Wherever you go in the United States, signs advertising the same handful of fast-food restaurants jut above rooflines. For Hongkongers, many will be familiar – McDonald’s, KFC, Subway, Pizza Hut – but then there’s Panda Express. The Chinese-themed fast-food chain, founded in 1983 by Chinese-Burmese immigrant couple Andrew and Peggy Cherng, has about 1,800 branches throughout the US, and has expanded worldwide, including to the Middle East. Despite its global success, many of the American-Chinese dishes will be unfamiliar to Chinese people, including the kung pao chicken.
It’s not the name of the dish that’s foreign –it is derived from gong bao ji ding, a famous dish from Sichuan province. But the Americanised version, made with bell peppers, peanuts and served with a gloopy sweet sauce, is quite different from that served in Sichuan, which is drier and includes a special type of peppercorn used extensively in the province.

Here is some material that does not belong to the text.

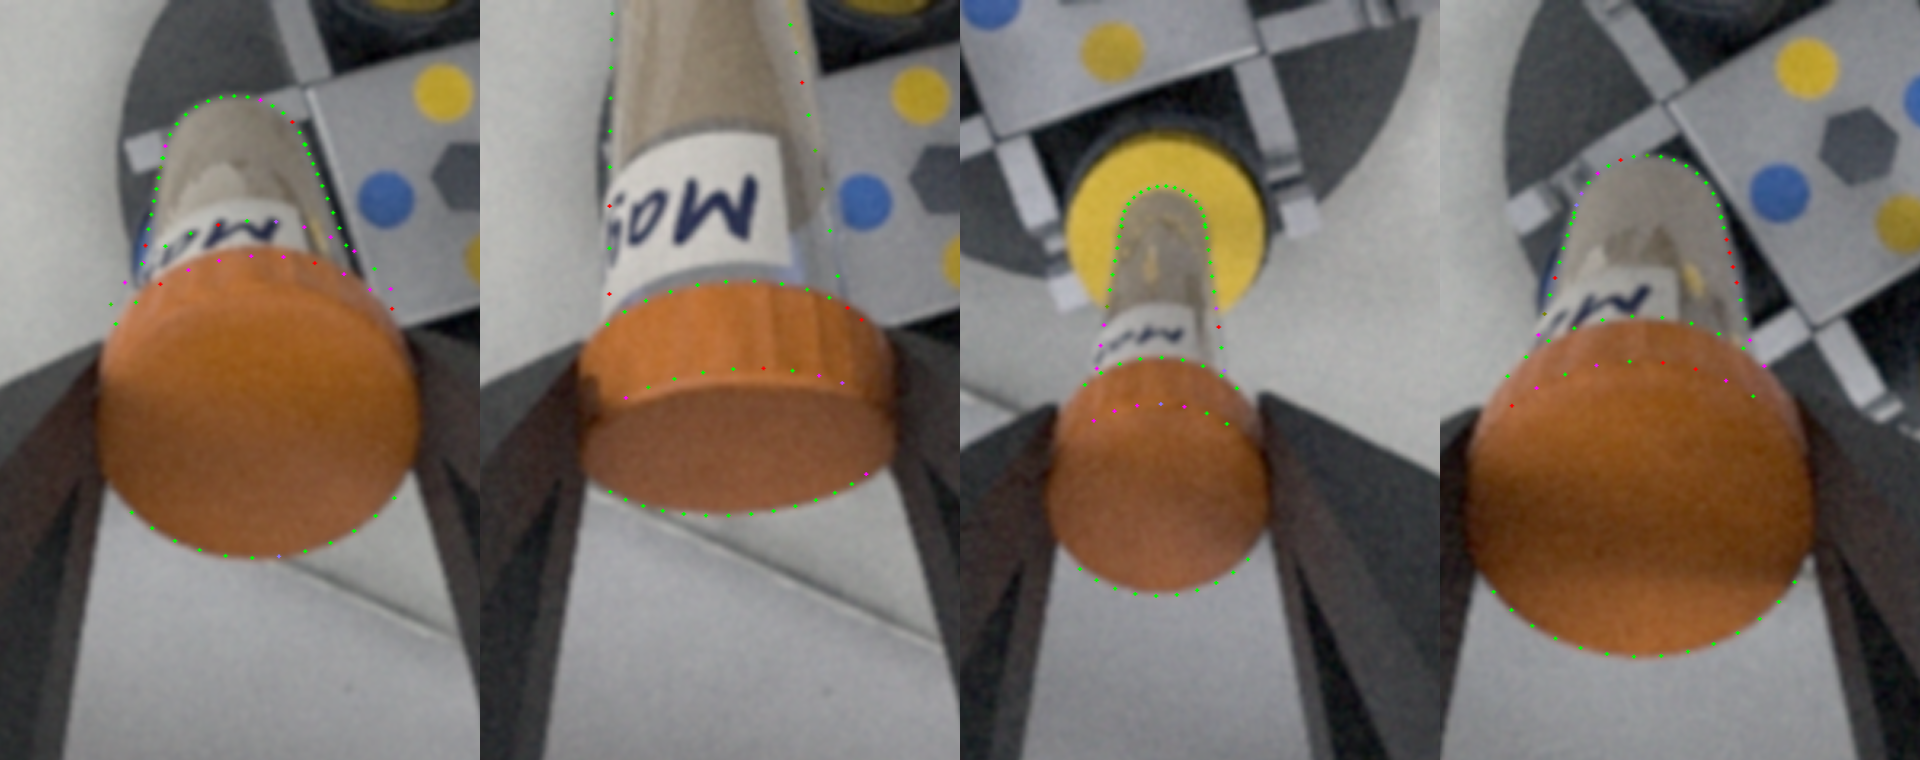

American-Chinese food has long been mocked for pandering to Western palates, but in the case of kung pao chicken, it probably wasn’t just a matter of taste, but of the law.
In 1968, the US banned the import of Sichuan pepper, rendering the “authentic” recipe for gong bao ji ding illegal.
Despite its name, Sichuan pepper is part of the citrus family, and was believed to carry a fungal disease that could spread to American farms, harming citrus crops.
Most Chinese dishes offered to American diners up until then were influenced by the Cantonese, among the first Chinese to arrive on US shores, but things changed after 1972, says Andrew Coe, author of Chop Suey: A Cultural History of Chinese Food in the United States. In February of that year, then-president Richard Nixon embarked on his historic visit to China, the first by an American head of state since the formation of the People’s Republic. The official welcoming banquet was telecast live in the US. According to Coe, the broadcast inspired Americans to seek authentic Chinese food from other provinces, starting with Peking duck (eaten at the banquet) and, gradually, moving on to Sichuan dishes such as gong bao ji ding.
The ban on Sichuan pepper was lifted in 2005 (although the peppers must still be heat-treated), but Americans had already acquired a taste for kung pao chicken without the spice.
Panda Express just introduced a new way of serving it – wrapped in a burrito.